Multiple risk factor dependence structures: Copulas and related properties

TL;DR

This paper introduces a new class of copulas called Multiple Risk Factor (MRF) copulas, which are designed to better model dependence structures in risk management by capturing asymmetry and tail dependence while remaining analytically tractable.

Contribution

The paper proposes and analyzes MRF copulas, a novel class that incorporates realistic default risk features and tail dependence, addressing limitations of traditional copulas.

Findings

MRF copulas are non-exchangeable and flexible in modeling tail dependence.

They are analytically tractable despite their complexity.

MRF copulas better fit real-world risk dependence scenarios.

Abstract

Copulas have become an important tool in the modern best practice Enterprise Risk Management, often supplanting other approaches to modelling stochastic dependence.

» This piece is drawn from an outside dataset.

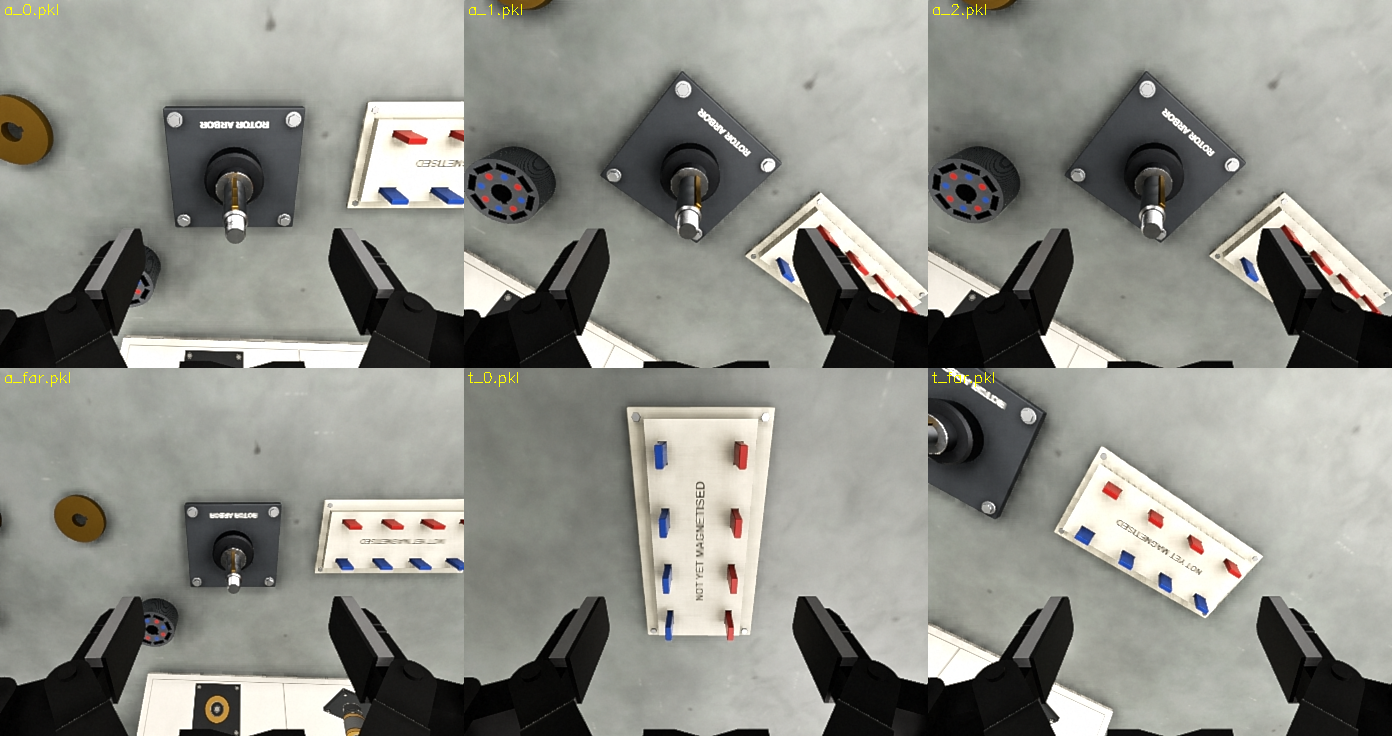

However, choosing the `right' copula is not an easy task, and the temptation to prefer a tractable rather than a meaningful candidate from the encompassing copulas toolbox is strong. The ubiquitous applications of the Gaussian copula is just one illuminating example. Speaking generally, a `good' copula should conform to the problem at hand, allow for asymmetry in the domain of definition and exhibit some extent of tail dependence. In this paper we introduce and study a new class of Multiple Risk Factor (MRF) copula functions, which we show are exactly such. Namely, the MRF copulas (1) arise from a number of meaningful default risk specification with stochastic default barriers, (2) are in general non-exchangeable and (3) possess a variety of tail dependences. That being said, the MRF copulas turn out to be surprisingly tractable analytically.